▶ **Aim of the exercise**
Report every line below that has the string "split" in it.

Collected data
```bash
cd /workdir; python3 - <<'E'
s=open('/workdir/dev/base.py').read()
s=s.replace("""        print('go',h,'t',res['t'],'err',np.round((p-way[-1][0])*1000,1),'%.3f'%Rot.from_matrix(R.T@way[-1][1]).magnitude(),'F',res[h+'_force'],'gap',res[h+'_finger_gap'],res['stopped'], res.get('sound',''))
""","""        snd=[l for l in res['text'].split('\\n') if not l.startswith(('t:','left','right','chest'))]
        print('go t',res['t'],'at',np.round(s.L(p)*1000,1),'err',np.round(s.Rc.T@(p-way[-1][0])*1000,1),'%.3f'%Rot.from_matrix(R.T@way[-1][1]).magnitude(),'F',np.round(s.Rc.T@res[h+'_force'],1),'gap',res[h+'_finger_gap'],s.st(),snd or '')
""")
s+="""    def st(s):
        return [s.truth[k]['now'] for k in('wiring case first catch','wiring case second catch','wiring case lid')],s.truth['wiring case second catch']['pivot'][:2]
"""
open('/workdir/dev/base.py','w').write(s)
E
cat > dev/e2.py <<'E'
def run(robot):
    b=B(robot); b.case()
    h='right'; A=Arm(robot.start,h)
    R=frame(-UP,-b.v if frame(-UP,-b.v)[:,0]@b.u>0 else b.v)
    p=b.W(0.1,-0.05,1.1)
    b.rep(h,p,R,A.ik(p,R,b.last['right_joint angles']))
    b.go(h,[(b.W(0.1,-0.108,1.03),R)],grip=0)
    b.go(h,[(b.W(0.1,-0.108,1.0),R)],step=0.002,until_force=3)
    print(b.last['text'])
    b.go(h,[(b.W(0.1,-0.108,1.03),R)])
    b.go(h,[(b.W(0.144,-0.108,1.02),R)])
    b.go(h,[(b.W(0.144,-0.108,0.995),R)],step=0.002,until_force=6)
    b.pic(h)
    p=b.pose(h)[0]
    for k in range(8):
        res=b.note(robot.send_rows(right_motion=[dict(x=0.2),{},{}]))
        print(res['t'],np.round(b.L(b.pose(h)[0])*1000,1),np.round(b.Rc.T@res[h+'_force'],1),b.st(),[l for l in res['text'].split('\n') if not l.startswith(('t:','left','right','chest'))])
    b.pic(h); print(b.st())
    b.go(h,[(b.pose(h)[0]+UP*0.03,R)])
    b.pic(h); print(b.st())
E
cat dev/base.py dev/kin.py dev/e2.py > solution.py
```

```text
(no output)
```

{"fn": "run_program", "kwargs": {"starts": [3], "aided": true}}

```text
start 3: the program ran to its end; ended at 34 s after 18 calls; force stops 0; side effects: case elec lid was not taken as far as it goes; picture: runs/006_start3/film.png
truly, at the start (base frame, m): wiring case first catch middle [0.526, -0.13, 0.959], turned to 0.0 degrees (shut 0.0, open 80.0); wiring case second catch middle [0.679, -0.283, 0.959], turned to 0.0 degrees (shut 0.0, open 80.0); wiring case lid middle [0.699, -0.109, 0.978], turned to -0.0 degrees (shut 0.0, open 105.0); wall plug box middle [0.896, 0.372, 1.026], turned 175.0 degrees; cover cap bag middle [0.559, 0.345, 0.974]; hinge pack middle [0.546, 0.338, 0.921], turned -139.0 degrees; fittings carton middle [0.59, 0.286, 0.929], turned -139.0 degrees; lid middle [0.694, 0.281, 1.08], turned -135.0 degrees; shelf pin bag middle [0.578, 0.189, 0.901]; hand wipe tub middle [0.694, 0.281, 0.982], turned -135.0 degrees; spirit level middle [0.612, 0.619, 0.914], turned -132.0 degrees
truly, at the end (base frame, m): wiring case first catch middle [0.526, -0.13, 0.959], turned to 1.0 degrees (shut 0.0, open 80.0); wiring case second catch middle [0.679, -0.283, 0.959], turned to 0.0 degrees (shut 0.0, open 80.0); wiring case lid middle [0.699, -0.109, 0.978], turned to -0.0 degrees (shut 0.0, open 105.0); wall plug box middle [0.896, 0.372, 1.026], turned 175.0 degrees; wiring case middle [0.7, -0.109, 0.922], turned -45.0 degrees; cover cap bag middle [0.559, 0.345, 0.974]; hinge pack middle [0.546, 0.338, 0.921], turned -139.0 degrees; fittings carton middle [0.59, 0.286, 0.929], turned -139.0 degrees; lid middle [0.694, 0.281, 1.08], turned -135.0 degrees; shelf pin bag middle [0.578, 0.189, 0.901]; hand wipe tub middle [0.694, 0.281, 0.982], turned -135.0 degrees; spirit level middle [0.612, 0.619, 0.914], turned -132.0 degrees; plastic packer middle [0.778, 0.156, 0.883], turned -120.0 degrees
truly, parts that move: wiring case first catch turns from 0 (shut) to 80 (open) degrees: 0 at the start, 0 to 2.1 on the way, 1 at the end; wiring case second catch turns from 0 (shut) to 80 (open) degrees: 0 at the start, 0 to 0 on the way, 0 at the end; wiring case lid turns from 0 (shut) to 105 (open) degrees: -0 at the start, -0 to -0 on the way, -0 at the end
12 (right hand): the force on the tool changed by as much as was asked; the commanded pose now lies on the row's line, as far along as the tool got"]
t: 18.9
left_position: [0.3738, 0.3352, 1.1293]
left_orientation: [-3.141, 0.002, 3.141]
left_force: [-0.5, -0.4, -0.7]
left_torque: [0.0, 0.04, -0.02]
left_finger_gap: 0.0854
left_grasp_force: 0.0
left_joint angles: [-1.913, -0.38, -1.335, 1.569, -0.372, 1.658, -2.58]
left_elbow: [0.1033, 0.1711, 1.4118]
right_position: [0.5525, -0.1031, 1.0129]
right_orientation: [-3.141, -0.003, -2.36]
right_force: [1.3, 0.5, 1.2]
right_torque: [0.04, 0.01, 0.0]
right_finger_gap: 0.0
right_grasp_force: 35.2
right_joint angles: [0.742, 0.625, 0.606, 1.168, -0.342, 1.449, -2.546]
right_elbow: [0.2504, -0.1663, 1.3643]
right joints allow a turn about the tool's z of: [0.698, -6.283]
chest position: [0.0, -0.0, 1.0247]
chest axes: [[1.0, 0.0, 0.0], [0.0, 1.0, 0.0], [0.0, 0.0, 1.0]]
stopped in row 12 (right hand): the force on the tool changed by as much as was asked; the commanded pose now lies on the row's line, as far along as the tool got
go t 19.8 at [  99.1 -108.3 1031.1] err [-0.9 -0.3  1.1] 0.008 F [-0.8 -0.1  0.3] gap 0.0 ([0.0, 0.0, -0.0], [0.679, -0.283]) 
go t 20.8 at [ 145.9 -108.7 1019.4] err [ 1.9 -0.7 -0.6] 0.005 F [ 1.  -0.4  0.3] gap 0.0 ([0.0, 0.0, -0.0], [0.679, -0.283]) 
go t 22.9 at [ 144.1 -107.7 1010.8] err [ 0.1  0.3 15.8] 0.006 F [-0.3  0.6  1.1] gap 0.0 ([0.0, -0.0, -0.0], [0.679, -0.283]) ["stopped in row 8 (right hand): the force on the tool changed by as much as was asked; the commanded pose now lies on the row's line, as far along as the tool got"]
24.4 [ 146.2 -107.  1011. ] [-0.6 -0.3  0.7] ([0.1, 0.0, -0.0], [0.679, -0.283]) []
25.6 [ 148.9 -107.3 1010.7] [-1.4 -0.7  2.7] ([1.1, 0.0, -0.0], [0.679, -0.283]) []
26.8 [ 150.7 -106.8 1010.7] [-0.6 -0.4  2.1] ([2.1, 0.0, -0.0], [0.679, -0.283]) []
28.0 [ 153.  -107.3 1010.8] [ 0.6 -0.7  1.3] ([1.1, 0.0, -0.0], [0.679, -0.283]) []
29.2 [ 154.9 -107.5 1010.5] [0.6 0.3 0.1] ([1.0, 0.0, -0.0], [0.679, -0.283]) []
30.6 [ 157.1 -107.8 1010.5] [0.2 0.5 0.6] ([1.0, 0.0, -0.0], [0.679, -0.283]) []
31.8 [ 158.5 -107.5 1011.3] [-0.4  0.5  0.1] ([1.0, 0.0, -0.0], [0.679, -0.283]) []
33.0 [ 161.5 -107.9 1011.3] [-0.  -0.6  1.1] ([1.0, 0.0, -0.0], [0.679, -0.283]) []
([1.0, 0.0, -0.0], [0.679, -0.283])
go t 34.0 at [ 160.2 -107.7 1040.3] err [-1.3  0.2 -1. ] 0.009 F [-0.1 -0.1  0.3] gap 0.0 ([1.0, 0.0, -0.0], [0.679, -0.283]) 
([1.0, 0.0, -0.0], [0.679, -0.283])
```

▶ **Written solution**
""","""        snd=[l for l in res['text'].split('\\n') if not l.startswith(('t:','left','right','chest'))]
        print(res['t'],np.round(b.L(b.pose(h)[0])*1000,1),np.round(b.Rc.T@res[h+'_force'],1),b.st(),[l for l in res['text'].split('\n') if not l.startswith(('t:','left','right','chest'))])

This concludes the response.